Les microsaignements sont rincés en permanence, ce qui améliore la qualité de l’image.
Examen du vagin
L’examen commence par une vaginoscopie. Le col de l’utérus est visualisé, puis l’examen est pratiqué en reculant progressivement l’optique à la recherche d’un abouchement ectopique jusqu’au méat urinaire.
Examen de la vessie et recherche des abouchements urétéraux en position physiologique
L’optique est ensuite introduite dans l’urètre. Plus on se rapproche du trigone et plus l’irrigation continue tend à dilater la vessie.
La mise en place transabdominale d’un cathéter de grande taille dans la lumière vésicale permet de limiter le risque de surpression.
Le trigone franchi, une cystoscopie est réalisée. Des calculs sont recherchés, ainsi qu’une inflammation de la muqueuse. Des biopsies peuvent être réalisées en utilisant le canal opérateur afin d’objectiver la sévérité de la cystite associée (Photo 1).
Les abouchements urétéraux sont recherchés : ils sont souvent très difficiles à identifier en utilisant une optique à 0° en raison de leur position très dorsale et proche du sphincter.
Une optique avec un angle de visée à 70° est préférable ; la réalisation d’une cystoscopie laparoscopique transabdominale est également envisageable 4 mais nécessite un temps chirurgical plus invasif (Photo 2).
Examen segmentaire de l’urètre
L’optique est ensuite reculée dans l’urètre. Le fait de commencer par un examen vésical permet de rincer abondamment son contenu. Les urines étant souvent troubles, leur élimination améliore nettement la qualité des images.
Toute anomalie morphologique est explorée ainsi que tout orifice mis en évidence dans la paroi.

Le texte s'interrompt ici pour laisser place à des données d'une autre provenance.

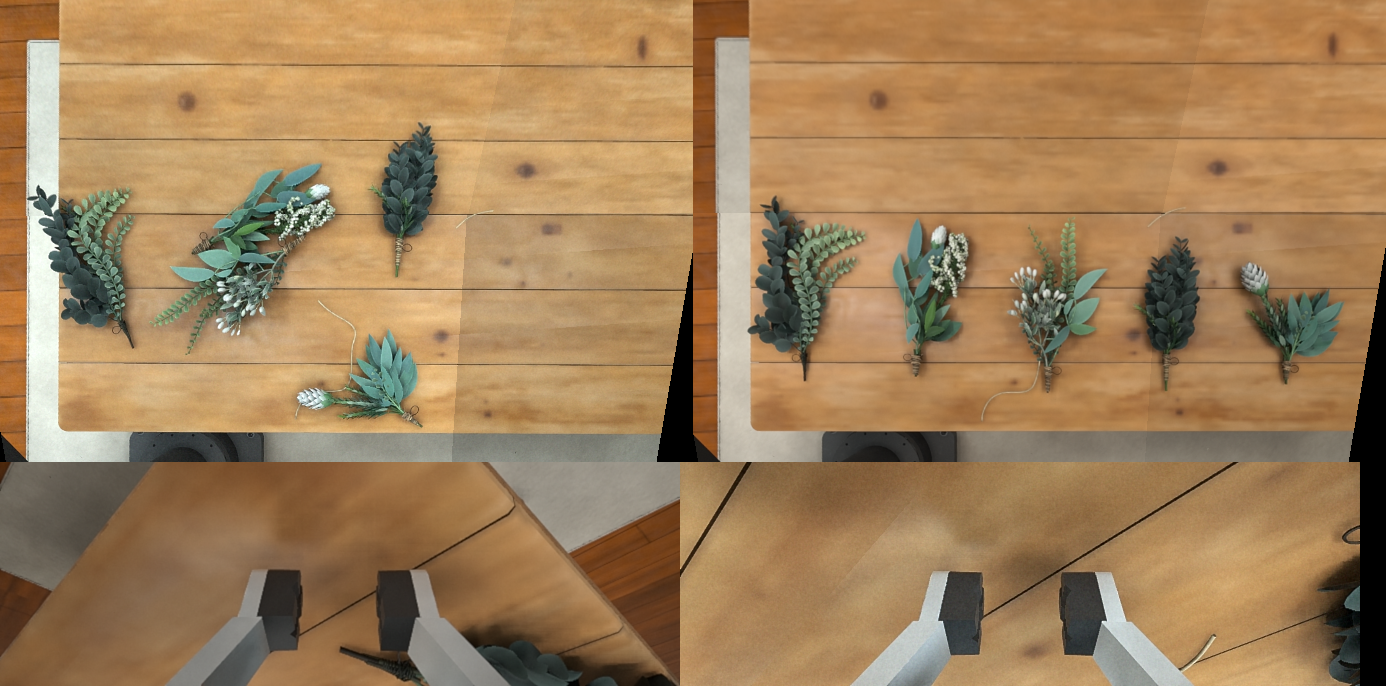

Plusieurs types anatomiques peuvent être rencontrés :
- Une implantation simple en aval du sphincter (Photo 3), le plus souvent très proche de celui-ci. Cette position “à cheval” peut expliquer une incontinence intermittente en fonction du degré de réplétion vésicale ;
- Une ouverture pariétale d’un canal intra-mural (Photo 4). Ces ouvertures de taille souvent inférieure à quelques millimètres doivent être recherchées et localisées avec précision : lors de la correction chirurgicale, après transposition, le canal intra-mural doit être ligaturé en amont de toute communication pour éviter une persistance de l’incontinence (les communications peuvent être multiples, vésicales et urétrales, et former un shunt) ;
- Un canal intra-mural (Photos 5 A et 5B). Leur abouchement est souvent très distal dans l’urètre ; sa visualisation permet d’estimer l’épaisseur de la paroi.
Examen si possible du (ou des) uretère(s)
L’optique est enfin introduite dans l’uretère (Photo 6) afin de confirmer l’absence de communication proximale avec la vessie et d’estimer son éventuelle dilatation (méga-uretère) en vue de sa future transposition. Un prélèvement d’urine in situ peut enfin être pratiqué afin d’identifier une pyélonéphrite unilatérale.
L’ensemble des informations obtenues par l’examen endoscopique permettra au chirurgien de planifier son intervention 1.
Les principes usuels de la correction chirurgicale consistent en la section du (ou des) uretère(s) juste en amont de leur abouchement ectopique, afin de les transposer dans la vessie.
Mais cette seule transposition est insuffisante à maîtriser l’incontinence si elle n’est pas associée à la ligature ou à une ablation du canal intra-mural et à la fermeture d’éventuels shunts 5.
L’endoscopie a également ouvert la voie depuis quelques années 2 à une correction de l’anomalie morphologique par les voies urinaires sans nécessiter une laparotomie.
L’utilisation d’une fibre laser introduite dans le canal opérateur permet la section de la paroi séparant l’uretère intramural et l’urètre jusque dans la lumière vésicale.